給付適正化を強化 不適切ケアプラン点検(奈良県)
2025年03月13日 福祉新聞編集部
高齢化の進展に伴い介護給付費が増加する中、奈良県は来年度、介護給付の適正化や介護予防への支援を強化する。有料老人ホームにおける不適切なケアプランの点検を支援するなど、給付適正化に関する取り組みの来年度予算額は、今年度の3倍以上となる700万円となっている。
奈良県の人口は1999年をピークに減少し続けている。生産年齢人口(15~64歳)は減少し、高齢者人口の割合が年々高くなっている。2040年には高齢者人口がピークとなり、約44万人になると推計している。

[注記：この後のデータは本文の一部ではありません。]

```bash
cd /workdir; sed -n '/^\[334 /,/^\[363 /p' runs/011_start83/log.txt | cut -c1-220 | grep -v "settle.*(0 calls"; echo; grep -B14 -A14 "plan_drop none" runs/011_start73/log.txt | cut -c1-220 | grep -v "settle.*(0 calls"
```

県の第1号被保険者(65歳以上)1人当たりの介護給付費は年々増加。介護保険制度が創設された00年度は13万2000円だったが、23年度には倍以上の28万9000円になっている。
また、介護保険料について、県平均となる介護保険料基準額の推移をみると、第1期(00~02年度)は2859円だったが、第9期(24~26年度)には倍以上の6034円まで上昇している。
こうした現状や推計を踏まえ、県は介護予防の支援を充実させる。今年度中に作成する先進事例集を活用して自治体向け研修を開く予定だ。また、介護予防の取り組みは市町村で濃淡があるため、アドバイザーによる伴走支援などきめ細やかな個別支援も講じる方針だ。
介護給付適正化の支援も強化。来年度、有料老人ホームやサービス付き高齢者向け住宅における過剰なサービスを盛り込むなどの不適切なケアプランの点検について、市町村が専門家と共同して点検に当たれるよう県が支援する。